SFU Fuel Cell Research Laboratory (FCReL)


“Our objective is to make a significant contribution to the development of sustainable energy systems through well-recognized, community-engaged research and training.”

Polymer electrolyte membrane fuel cell technology

A polymer electrolyte membrane (PEM) fuel cell is an electrochemical device that generates electrical power by converting a continuous supply of fuel (e.g. hydrogen) and oxidant (e.g. oxygen/air) into a product of lower specific energy (e.g. water). The PEM fuel cell was developed primarily for automotive applications, capitalizing on its high power output, compactness, low temperature and scalable architecture. Fuel cell solutions are considered a “green” technology with substantial environmental benefits including high efficiency, reduced greenhouse gas emissions, low noise and improved air quality. Our research team at SFU recently established a strategic research partnership with Vancouver-based company Ballard Power Systems, a world-leading fuel cell developer and manufacturer. We are currently conducting a wide range of experimentation and modeling for design of next generation fuel cells.
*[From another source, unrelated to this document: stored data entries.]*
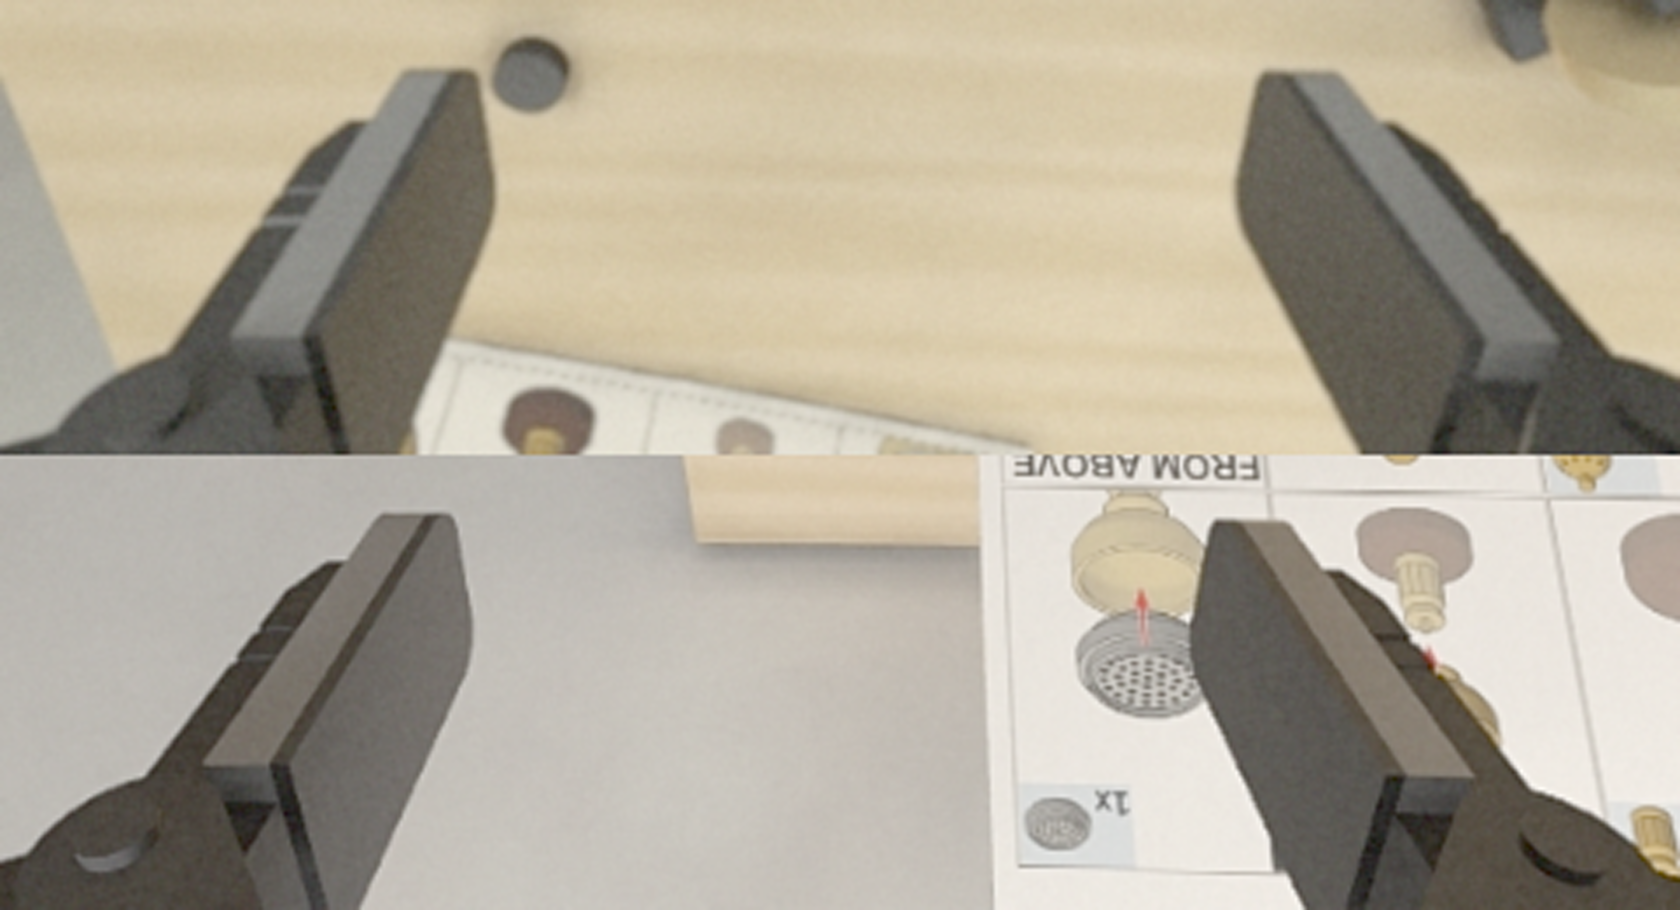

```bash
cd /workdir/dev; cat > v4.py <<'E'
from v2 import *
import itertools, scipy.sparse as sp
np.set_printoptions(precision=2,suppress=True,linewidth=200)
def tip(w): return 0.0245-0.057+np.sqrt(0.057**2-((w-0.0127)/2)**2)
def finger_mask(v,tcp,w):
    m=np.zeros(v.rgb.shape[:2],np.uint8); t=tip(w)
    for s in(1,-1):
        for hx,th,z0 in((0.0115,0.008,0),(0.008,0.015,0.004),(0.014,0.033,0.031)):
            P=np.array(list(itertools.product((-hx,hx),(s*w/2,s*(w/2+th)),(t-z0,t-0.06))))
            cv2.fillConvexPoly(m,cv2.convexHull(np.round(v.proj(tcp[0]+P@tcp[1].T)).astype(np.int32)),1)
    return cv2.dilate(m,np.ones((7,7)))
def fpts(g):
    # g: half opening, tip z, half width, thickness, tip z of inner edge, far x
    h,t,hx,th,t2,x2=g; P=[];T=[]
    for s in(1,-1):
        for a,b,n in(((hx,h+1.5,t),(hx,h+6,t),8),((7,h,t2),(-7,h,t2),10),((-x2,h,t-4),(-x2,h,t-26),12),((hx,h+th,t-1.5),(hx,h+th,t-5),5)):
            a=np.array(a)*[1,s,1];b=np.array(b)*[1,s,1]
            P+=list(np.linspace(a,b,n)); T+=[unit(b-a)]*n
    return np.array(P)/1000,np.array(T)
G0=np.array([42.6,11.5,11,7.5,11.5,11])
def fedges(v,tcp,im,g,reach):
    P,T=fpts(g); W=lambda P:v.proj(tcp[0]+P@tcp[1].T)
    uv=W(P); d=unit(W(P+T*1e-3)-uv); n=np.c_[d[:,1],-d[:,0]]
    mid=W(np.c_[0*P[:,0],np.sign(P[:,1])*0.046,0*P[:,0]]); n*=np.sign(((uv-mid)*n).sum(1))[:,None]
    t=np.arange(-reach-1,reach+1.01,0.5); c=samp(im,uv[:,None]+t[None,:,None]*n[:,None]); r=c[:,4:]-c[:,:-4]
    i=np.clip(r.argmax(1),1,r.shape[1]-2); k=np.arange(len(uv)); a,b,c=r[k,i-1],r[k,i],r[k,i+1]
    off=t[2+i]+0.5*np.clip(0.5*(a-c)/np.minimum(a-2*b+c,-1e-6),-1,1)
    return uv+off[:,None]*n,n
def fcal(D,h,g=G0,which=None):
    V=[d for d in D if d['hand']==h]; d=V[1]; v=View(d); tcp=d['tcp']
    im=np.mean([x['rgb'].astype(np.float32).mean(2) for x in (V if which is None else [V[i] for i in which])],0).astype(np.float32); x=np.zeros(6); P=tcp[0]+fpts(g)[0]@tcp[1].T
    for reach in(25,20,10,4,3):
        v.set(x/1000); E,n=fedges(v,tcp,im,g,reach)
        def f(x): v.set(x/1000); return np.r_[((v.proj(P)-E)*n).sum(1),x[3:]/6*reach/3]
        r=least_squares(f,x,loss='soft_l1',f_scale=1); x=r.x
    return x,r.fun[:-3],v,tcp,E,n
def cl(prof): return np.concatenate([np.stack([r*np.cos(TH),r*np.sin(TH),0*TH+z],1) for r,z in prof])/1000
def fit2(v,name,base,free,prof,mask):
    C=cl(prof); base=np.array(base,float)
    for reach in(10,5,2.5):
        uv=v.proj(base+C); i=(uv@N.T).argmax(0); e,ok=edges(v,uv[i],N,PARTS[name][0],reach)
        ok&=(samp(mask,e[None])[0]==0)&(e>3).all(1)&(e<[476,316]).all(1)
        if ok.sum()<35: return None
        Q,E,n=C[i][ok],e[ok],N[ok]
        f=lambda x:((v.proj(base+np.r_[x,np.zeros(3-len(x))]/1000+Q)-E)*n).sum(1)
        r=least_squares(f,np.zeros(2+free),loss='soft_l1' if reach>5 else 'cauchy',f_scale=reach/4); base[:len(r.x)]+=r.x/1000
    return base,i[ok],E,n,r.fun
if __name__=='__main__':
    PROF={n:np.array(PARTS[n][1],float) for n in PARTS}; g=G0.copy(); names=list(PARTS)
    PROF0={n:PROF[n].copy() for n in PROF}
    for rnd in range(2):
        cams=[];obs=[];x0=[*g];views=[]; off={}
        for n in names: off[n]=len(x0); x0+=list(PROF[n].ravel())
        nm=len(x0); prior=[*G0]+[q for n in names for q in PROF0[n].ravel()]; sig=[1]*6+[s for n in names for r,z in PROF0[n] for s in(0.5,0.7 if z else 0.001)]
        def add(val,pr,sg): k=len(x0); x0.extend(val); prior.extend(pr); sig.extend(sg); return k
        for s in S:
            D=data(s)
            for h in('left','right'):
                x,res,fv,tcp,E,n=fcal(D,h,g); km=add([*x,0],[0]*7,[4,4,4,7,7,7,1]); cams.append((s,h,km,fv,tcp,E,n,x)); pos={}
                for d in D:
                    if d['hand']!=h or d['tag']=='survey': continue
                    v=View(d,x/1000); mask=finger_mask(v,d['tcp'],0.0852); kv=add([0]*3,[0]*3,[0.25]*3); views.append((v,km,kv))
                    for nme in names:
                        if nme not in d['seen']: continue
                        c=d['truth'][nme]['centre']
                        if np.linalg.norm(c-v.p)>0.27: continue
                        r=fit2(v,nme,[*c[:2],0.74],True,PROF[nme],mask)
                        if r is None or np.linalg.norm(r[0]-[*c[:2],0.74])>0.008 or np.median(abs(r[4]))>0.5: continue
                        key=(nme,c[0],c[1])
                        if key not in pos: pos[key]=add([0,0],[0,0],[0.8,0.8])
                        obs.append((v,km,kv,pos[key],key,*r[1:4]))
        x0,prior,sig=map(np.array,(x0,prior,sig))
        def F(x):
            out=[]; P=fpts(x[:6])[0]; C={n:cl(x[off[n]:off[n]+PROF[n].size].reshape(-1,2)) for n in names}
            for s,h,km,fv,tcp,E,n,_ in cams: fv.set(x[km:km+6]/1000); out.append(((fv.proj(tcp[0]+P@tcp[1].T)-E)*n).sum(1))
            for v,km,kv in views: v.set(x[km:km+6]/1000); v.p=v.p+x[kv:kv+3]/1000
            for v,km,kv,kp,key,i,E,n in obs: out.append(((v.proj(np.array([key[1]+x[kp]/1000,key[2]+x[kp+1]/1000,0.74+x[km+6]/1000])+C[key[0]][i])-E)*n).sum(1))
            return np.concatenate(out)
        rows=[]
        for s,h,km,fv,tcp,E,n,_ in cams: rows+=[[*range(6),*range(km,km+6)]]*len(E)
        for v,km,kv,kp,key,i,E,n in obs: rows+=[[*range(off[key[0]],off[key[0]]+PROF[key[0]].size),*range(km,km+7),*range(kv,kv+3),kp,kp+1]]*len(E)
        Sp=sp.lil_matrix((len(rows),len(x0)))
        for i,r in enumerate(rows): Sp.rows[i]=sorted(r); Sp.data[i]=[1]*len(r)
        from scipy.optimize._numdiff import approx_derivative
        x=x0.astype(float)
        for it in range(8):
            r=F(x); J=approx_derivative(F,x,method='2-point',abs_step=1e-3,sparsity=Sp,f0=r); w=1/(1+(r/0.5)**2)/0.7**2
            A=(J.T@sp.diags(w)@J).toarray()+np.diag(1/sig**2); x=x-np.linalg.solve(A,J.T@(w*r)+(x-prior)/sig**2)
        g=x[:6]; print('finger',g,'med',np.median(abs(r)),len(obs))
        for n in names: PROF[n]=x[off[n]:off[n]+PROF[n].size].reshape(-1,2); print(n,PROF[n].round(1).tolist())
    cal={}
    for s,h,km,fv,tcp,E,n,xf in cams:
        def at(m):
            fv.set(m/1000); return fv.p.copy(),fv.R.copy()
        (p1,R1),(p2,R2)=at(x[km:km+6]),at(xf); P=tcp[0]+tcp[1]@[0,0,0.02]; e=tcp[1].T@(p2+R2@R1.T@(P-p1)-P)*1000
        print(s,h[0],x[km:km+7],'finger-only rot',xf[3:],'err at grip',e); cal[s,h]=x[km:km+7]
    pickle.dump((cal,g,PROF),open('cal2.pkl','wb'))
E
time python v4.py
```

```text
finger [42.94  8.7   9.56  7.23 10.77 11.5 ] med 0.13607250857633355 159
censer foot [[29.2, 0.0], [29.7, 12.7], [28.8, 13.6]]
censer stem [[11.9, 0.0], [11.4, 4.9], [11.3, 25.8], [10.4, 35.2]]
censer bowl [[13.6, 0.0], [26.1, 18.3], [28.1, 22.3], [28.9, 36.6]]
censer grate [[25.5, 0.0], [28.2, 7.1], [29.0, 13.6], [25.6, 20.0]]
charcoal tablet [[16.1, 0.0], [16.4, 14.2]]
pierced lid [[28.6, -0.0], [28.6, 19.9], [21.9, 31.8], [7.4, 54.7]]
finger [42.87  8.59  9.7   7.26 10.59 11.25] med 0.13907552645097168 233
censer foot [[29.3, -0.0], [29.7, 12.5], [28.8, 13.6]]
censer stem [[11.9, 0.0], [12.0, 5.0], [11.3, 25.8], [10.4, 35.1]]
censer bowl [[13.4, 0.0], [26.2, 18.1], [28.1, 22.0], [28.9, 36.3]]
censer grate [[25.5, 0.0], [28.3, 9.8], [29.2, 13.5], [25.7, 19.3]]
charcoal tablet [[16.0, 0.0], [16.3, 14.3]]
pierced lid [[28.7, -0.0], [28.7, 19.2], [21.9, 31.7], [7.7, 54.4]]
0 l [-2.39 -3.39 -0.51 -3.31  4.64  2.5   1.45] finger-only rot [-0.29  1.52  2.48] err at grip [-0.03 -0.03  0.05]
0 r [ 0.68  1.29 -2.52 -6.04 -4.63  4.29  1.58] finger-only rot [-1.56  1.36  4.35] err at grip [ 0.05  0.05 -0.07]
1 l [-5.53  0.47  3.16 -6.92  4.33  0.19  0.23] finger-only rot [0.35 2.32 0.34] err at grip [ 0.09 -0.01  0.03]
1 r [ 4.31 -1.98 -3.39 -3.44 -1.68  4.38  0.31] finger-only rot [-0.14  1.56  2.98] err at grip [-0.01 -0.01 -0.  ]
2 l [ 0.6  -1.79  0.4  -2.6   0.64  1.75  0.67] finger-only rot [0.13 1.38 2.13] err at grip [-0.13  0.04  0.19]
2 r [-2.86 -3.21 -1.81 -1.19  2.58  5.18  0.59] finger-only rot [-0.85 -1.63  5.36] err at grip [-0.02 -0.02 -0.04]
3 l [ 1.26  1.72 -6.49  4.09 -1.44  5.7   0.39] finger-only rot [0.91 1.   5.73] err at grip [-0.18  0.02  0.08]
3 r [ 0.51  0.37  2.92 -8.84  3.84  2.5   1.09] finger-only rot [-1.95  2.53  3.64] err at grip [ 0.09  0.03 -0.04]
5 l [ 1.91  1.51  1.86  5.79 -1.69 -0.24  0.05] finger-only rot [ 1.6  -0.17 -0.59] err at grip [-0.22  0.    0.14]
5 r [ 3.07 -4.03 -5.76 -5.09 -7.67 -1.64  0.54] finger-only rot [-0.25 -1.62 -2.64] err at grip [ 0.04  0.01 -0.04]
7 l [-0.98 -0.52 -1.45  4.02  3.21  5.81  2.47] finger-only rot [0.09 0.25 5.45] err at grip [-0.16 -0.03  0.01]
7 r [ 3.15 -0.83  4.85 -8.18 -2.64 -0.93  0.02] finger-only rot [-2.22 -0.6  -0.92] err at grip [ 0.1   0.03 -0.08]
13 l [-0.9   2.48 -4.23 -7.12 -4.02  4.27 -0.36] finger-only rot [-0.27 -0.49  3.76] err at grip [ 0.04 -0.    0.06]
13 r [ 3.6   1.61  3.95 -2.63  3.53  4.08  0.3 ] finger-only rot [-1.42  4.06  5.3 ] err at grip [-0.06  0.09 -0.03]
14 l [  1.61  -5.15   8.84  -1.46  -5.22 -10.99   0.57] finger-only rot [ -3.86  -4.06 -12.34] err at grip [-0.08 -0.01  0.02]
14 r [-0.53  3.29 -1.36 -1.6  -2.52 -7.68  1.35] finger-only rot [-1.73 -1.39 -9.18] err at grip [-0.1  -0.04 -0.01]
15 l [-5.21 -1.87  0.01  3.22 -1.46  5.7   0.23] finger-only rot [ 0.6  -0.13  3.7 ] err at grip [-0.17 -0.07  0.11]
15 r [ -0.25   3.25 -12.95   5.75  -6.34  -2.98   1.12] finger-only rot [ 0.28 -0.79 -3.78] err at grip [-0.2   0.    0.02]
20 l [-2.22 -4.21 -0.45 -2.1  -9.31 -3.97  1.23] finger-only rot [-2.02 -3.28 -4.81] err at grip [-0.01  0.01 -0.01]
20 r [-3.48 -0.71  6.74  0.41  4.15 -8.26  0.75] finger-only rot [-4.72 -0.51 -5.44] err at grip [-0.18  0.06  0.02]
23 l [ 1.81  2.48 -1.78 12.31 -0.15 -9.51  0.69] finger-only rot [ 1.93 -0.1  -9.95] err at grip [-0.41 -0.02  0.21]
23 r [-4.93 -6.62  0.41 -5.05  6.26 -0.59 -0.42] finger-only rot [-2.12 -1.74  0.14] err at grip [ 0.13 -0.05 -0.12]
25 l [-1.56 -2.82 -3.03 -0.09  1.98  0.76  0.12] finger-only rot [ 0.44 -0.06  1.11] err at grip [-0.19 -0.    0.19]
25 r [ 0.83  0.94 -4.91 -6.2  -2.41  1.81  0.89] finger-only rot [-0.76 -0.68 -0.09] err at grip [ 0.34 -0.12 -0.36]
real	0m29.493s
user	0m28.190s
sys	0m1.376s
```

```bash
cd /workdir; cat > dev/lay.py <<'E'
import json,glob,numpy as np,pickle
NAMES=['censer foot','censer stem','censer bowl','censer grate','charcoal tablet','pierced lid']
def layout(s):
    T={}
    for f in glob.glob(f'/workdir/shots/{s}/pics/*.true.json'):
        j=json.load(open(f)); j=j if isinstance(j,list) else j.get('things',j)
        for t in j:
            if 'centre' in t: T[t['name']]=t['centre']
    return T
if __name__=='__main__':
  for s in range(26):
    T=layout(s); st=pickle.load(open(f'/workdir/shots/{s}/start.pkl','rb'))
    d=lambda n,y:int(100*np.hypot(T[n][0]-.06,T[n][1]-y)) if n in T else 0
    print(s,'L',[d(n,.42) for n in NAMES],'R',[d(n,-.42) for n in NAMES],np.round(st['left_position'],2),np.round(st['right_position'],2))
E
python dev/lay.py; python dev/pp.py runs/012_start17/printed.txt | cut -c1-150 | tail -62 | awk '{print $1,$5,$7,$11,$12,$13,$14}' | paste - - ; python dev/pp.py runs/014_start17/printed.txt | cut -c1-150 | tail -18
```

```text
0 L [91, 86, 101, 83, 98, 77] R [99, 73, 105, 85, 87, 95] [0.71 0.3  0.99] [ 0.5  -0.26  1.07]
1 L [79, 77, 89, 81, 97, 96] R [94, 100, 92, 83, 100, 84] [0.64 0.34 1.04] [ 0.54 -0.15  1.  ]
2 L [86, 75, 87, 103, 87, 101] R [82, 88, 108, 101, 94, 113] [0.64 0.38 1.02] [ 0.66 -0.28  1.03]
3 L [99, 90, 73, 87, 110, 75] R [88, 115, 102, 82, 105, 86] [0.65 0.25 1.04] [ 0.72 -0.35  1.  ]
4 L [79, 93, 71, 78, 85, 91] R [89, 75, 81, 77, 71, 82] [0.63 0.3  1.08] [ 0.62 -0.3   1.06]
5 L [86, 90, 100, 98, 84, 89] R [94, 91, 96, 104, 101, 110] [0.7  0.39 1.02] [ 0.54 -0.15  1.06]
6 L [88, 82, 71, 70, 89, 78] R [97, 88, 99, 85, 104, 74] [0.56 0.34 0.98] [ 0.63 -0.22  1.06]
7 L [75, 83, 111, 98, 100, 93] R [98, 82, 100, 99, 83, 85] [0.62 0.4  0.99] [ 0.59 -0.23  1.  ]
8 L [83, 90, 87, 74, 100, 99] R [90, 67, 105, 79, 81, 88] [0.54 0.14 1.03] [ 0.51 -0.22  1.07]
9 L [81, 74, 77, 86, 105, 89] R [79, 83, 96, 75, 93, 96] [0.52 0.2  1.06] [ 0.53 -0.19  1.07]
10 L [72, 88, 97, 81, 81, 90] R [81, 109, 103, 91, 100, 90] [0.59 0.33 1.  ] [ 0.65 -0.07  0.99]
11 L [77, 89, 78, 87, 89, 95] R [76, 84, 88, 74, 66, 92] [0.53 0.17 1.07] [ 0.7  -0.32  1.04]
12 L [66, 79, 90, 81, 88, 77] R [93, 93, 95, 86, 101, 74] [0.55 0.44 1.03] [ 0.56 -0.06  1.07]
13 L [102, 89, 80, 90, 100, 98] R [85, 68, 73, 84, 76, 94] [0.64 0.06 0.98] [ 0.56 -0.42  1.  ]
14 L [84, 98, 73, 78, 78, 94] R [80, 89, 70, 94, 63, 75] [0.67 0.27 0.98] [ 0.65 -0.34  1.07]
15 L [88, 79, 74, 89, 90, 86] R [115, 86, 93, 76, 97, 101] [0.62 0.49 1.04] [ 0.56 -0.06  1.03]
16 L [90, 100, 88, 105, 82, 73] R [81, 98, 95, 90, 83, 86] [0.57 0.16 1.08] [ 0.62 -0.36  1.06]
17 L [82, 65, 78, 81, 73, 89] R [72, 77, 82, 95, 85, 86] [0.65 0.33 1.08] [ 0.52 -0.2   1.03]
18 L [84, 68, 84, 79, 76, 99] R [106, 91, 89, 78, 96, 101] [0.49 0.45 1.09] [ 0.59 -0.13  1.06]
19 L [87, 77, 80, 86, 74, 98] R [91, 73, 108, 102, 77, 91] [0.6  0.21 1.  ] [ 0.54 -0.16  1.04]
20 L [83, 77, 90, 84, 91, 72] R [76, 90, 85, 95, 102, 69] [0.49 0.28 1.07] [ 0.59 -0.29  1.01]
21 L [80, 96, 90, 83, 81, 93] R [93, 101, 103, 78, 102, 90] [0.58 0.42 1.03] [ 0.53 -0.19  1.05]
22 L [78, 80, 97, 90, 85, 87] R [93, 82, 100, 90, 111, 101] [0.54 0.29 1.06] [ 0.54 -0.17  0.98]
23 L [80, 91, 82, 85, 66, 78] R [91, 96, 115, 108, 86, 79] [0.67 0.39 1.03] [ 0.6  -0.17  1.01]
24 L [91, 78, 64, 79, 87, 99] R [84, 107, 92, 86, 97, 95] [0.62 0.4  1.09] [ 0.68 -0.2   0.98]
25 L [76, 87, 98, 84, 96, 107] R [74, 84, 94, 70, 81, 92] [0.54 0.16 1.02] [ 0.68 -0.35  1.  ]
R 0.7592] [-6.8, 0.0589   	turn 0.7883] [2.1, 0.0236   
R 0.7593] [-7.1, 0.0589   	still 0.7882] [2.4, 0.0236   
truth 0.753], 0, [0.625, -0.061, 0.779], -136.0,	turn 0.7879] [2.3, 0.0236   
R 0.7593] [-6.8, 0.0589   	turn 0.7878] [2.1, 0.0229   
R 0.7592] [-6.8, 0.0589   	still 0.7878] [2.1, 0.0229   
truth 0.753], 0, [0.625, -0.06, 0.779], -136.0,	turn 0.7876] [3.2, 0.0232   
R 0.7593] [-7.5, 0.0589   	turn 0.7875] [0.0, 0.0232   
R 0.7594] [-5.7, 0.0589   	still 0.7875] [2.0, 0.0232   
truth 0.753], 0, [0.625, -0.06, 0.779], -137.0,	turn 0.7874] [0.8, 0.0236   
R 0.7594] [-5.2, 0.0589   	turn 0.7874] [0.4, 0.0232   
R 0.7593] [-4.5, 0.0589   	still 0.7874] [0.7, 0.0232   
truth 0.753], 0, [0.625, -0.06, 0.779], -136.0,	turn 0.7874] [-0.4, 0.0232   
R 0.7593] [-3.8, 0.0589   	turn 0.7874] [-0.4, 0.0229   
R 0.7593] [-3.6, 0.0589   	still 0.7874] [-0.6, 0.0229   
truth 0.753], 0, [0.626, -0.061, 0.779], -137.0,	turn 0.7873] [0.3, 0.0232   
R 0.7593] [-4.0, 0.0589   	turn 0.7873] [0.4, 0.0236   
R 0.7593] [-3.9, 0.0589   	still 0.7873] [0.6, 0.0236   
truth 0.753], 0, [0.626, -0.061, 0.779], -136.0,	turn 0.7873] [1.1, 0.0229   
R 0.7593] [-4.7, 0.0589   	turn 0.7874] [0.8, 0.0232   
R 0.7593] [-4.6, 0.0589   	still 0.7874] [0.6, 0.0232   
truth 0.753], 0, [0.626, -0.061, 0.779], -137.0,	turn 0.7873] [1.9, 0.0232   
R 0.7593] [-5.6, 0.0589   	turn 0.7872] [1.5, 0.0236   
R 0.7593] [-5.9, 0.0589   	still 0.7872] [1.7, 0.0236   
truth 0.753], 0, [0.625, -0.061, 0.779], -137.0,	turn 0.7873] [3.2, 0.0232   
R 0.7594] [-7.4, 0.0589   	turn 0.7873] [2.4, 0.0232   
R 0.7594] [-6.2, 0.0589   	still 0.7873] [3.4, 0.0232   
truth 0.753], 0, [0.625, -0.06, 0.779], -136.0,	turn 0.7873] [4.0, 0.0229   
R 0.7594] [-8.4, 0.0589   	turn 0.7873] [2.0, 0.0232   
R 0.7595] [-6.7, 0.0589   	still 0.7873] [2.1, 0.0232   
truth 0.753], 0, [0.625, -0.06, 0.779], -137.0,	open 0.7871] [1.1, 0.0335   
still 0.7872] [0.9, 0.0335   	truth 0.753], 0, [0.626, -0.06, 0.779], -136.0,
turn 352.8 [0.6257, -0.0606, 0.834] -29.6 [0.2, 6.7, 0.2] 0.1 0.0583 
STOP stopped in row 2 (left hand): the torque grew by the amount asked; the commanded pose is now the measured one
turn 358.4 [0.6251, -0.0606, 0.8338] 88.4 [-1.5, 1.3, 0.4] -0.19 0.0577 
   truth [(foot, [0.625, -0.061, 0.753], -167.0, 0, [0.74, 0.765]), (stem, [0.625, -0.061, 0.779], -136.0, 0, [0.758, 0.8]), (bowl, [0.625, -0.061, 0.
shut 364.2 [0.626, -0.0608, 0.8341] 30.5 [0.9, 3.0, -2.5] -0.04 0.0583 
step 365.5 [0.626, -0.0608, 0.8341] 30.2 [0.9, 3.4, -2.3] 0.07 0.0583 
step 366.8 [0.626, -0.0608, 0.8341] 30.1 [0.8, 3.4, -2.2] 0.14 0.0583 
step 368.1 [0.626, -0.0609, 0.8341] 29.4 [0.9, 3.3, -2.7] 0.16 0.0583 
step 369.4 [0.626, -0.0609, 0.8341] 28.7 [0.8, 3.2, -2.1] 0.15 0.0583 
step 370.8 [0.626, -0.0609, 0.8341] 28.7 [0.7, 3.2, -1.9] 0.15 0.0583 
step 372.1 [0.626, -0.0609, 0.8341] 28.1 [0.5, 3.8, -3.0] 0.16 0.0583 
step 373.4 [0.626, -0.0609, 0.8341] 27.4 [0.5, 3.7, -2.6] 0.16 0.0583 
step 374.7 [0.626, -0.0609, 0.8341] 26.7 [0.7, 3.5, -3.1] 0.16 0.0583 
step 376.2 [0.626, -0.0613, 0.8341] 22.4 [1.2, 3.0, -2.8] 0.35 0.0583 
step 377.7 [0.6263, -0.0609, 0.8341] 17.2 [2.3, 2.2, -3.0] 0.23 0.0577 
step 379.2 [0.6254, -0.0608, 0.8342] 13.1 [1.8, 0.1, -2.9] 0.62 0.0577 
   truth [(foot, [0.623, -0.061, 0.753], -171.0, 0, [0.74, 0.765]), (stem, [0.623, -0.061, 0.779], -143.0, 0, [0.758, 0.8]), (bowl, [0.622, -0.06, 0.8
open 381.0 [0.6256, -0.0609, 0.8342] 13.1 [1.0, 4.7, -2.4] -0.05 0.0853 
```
Micro- and nanofluidic energy conversion devices

Micro- and nanofluidic fuel cells represent a new fuel cell category that can be operated without a membrane and manufactured using inexpensive microchip assembly methods. More specifically, a microfluidic fuel cell combines all fundamental components of a fuel cell to a single microfluidic channel and its walls. In microchannels, the mixing of fuel and oxidant fluids is so slow that a membrane is not required for separation, and the fundamental principles of co-laminar streaming can be applied. At SFU, we are developing microfluidic fuel cell devices with power output and efficiency levels comparable to existing fuel cell technologies, but at significantly lower cost. In one configuration, we demonstrated the use of common pencil leads as electrodes.

Innovative fuel cell architectures and materials

A main thrust of the fuel cell research in our lab is to invent and develop novel cell architectures and materials, targeted at improved performance, added functionality, reduced cost and/or expansion strategies. In contrast to film-deposited electrodes, the geometry and mechanical properties of graphite rods (i.e. pencil leads) enable unique three-dimensional architectures well-suited for expansion of microfluidic fuel cell technology. Our prototype hexagonal array cell design provides scale-up/integration as well as power conditioning flexibility beyond that of a traditional fuel cell stack.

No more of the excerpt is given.